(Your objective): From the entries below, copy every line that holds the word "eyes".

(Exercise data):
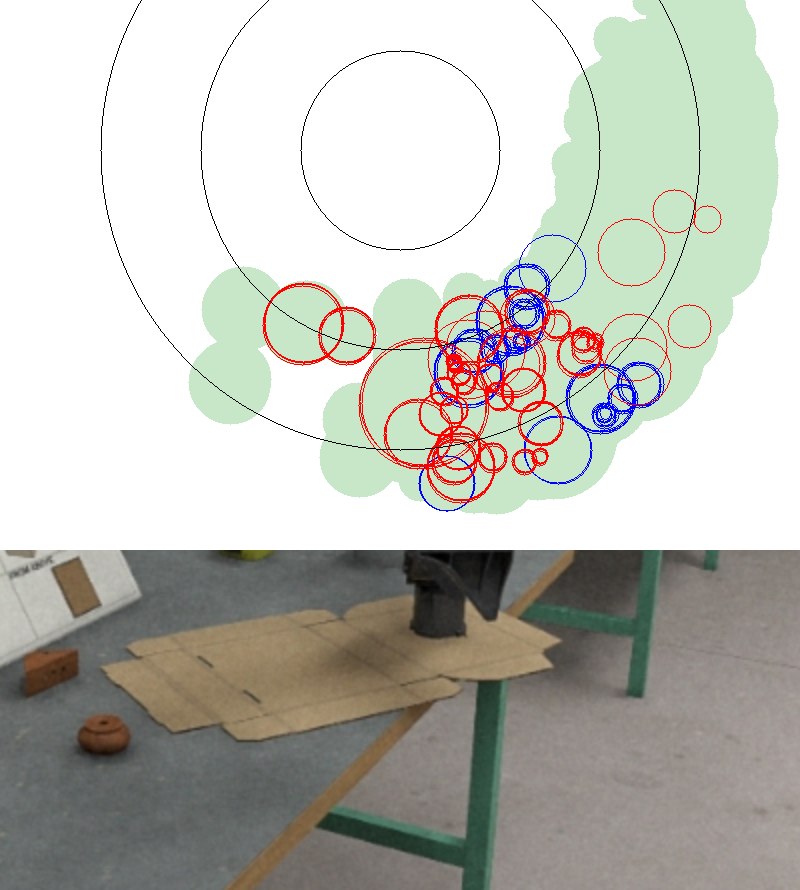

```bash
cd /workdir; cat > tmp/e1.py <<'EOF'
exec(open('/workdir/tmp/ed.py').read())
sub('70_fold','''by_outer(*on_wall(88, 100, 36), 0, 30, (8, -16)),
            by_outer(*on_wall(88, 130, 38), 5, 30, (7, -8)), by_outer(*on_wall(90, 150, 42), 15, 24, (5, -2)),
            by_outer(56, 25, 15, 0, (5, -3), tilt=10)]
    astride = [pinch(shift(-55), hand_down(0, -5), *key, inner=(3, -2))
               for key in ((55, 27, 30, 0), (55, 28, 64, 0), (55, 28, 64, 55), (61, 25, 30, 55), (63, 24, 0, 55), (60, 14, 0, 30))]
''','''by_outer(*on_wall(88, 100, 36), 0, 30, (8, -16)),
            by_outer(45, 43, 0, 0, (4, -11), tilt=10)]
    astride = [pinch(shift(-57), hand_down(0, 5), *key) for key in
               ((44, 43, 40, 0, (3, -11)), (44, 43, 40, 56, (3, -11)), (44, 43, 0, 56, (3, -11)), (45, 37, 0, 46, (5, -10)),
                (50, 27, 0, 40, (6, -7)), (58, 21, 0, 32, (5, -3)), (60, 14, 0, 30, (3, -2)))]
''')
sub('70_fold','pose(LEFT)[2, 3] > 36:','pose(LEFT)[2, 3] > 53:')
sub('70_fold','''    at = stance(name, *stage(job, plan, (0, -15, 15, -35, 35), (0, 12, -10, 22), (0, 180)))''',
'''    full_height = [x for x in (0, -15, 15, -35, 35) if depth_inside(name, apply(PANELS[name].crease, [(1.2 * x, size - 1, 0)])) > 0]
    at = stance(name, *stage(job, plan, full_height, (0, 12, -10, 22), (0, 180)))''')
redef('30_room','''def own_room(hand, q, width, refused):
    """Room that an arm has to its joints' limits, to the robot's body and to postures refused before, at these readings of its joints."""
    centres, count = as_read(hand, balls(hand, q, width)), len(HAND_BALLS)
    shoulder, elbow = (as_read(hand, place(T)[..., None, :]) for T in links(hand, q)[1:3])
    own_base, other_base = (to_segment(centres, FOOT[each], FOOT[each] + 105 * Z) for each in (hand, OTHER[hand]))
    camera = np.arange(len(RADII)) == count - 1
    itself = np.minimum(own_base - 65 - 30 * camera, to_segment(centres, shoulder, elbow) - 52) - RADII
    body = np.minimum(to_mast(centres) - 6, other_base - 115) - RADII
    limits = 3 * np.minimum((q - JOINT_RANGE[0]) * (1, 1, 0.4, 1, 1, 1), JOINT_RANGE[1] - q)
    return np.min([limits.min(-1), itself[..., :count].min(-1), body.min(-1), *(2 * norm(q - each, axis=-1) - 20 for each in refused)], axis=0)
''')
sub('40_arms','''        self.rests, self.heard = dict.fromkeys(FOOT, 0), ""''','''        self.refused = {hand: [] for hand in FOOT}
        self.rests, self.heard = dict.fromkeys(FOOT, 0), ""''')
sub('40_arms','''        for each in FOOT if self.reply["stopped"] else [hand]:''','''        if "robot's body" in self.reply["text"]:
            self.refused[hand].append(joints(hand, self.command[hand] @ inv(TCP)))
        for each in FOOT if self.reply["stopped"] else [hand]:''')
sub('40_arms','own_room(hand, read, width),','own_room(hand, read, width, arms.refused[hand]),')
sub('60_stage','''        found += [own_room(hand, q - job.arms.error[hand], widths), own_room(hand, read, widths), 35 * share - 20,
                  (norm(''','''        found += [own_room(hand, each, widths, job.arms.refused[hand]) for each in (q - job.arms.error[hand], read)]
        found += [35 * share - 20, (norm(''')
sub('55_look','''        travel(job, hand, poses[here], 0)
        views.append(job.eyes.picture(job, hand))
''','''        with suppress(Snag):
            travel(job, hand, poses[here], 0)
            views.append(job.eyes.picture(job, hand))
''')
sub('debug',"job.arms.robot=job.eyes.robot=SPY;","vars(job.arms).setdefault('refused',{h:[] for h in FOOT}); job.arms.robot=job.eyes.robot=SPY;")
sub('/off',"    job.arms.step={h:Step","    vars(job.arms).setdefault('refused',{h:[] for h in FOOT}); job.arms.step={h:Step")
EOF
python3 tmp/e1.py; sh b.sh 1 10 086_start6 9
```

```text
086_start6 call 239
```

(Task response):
        views.append(job.eyes.picture(job, hand))
            views.append(job.eyes.picture(job, hand))
sub('debug',"job.arms.robot=job.eyes.robot=SPY;","vars(job.arms).setdefault('refused',{h:[] for h in FOOT}); job.arms.robot=job.eyes.robot=SPY;")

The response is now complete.